While Sir Kenneth seemed to relish the occupation of his home by the school, and stayed on in the Abbey, Lady Crossley was less welcoming. She moved out completely and spent the war years living in one of the estate cottages (which had been re-decorated and exquisitely furnished for her). She did invite her favourite girls in for afternoon tea though, which was considered a great honour. Lady Crossley had bowls of flowers on low tables, and the girls were delighted to hear her Ladyship’s Portuguese parrot swearing in its native tongue. Jean MacKay (nee Meakins) says that at one of these teas Lady Crossley assured her that Sir Kenneth loved his cows more than he did her.

Comb school 003  Lady Crossley on the estate, again photographed by Marion Walter.

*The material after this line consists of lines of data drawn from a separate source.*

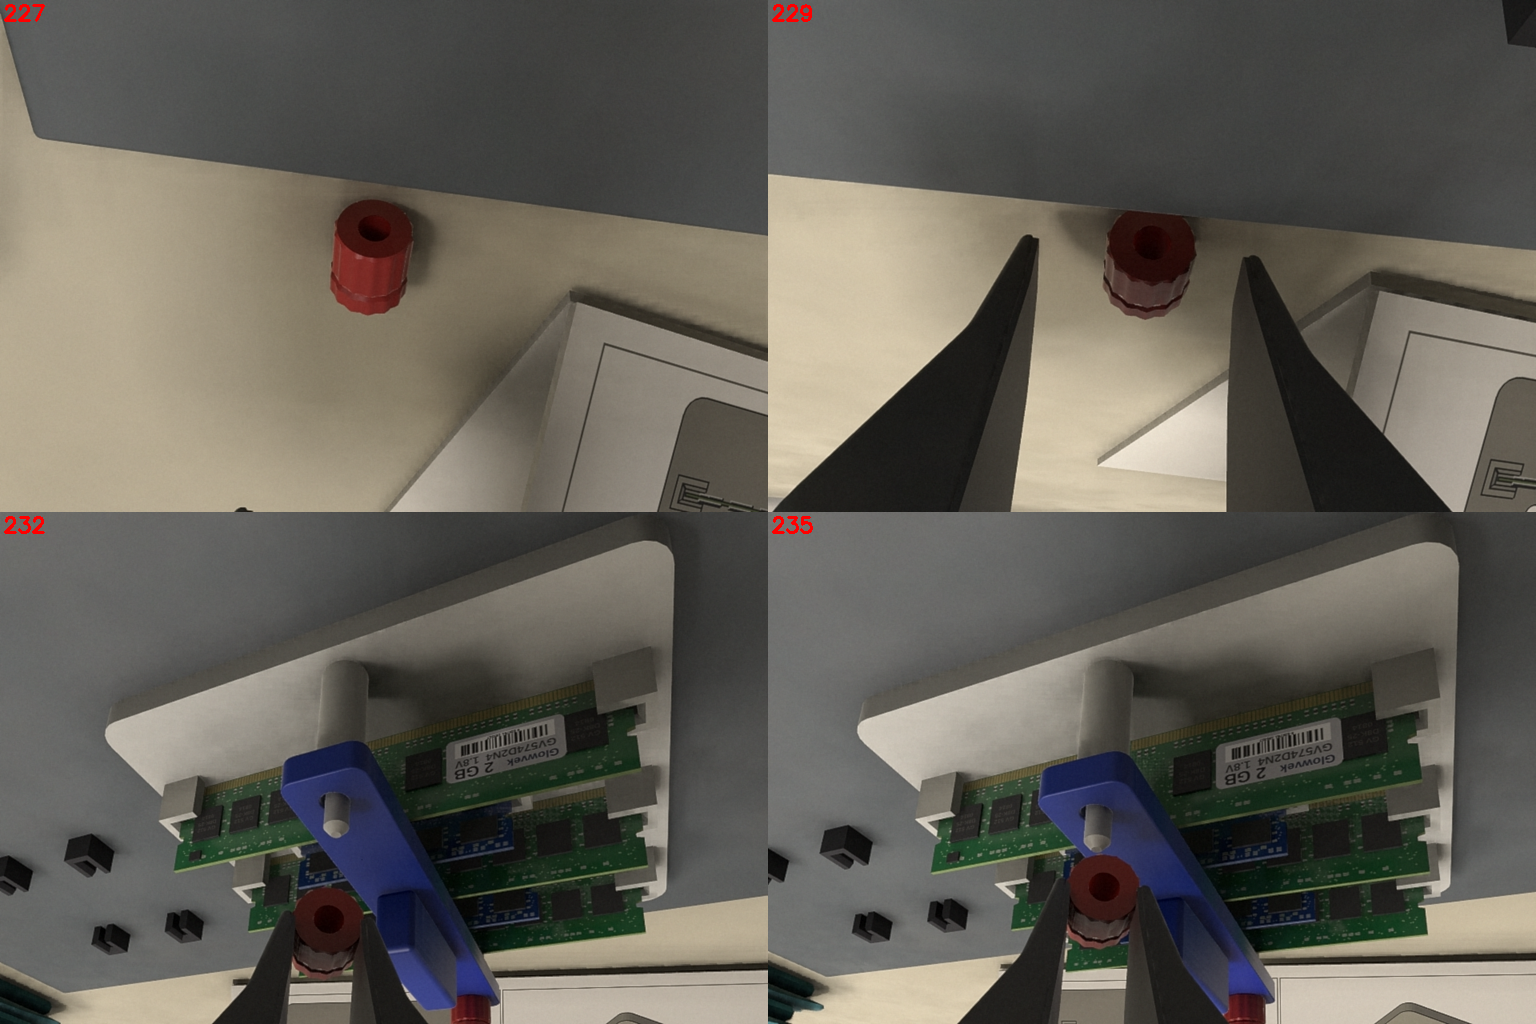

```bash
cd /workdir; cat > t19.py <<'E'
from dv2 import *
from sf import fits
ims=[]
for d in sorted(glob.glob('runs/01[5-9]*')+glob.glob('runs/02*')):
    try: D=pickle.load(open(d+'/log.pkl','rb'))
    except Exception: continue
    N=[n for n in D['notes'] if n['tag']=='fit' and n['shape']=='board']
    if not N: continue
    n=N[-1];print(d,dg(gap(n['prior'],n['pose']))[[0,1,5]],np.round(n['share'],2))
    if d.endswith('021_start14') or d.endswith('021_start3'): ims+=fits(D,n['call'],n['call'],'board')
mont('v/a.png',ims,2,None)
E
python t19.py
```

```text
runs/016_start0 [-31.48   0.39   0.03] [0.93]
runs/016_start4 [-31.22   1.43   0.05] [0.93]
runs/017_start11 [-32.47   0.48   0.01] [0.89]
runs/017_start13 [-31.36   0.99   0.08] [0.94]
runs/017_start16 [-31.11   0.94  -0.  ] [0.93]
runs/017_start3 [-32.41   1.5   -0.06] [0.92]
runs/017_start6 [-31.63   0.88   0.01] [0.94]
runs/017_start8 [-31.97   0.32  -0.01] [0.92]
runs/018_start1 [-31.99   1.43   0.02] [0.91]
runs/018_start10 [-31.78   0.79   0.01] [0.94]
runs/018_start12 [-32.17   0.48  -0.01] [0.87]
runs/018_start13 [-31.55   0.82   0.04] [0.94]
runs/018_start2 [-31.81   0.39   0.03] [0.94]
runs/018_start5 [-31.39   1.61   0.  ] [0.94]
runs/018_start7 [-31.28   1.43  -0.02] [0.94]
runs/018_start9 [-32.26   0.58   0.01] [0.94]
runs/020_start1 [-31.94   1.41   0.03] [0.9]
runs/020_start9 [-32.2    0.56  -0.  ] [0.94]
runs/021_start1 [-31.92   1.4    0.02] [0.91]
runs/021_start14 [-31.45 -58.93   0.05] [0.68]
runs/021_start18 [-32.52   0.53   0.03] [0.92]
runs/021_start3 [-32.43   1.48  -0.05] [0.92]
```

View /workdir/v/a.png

There seems to have been about eight teachers at Combermere, two of whom were refugees. One, Miss Venn-Walters, had fled from France just ahead of the invading Germans. It was said that while at the Abbey she communicated with the Resistance in France, and with secret agents in Algiers. Another teacher was Mrs Clement-Davies, who had been sent back to Britain by her husband to escape the Japanese. Her husband was missing, she had a young son at school in Wales, and her daughter was with her at Combermere. Another teacher who had children with her at the Abbey was Mrs Littler. She was the daughter of a baronet, and her son and daughter, Jim and Mary, boarded at the Abbey and were taught there (there was always a small number of boys among the girls). Mrs Littler’s husband was a doctor in an area of Manchester considered too dangerous for families.

untitled2The headmistress, Miss Reeves (on right) with Miss Russell-Leonard (Marion Walter): Both looking very glamorous despite the war.

One pupil became a teacher: Marion Walter, who had come to Britain as a Jewish refugee on the Kindertransport scheme took and passed her School Certificate in December 1944, and left  the school. That Christmas however, Mrs Littler, who was the maths teacher, unexpectedly left her post. Miss Reeves did not think she could find a qualified maths teacher in the middle of the war – nor in the middle of winter – so because Marion was good at maths, Miss Reeves asked her  to come  back  and teach the subject to the older students. She did this until the war ended, on a salary of ten shillings a week.

Marion was allowed to use the staff room, but had to sleep in one of the dormitories with the older girls, her pupils. She also taught nature studies to the younger girls. She remembers sometimes bicycling to Whitchurch on her weekly afternoon off to buy fish and chips. After the war Marion emigrated to the USA and pursued a life-long career in mathematics teaching.

Comb school 1 001Mrs Littler’s son and daughter on the lakeside lawn, to the west of the Abbey.

One day the American Army arrived, but only in small numbers. As part of an educational programme a small group of GIs visited the Abbey, and delighted the girls by photographing everything they saw – and because one of them was a real-life cowboy from Texas.

Despite the small number of privations – the lack of external contact, the beetles in the wellington boots, the brown water that came out of the taps, and the terrible cold of the winter of 1942 – all the teachers and pupils remembered their time at Combermere with great affection. The school returned to Eastbourne when the war came to an end, but for four years the Abbey had provided continuity and safety for them all.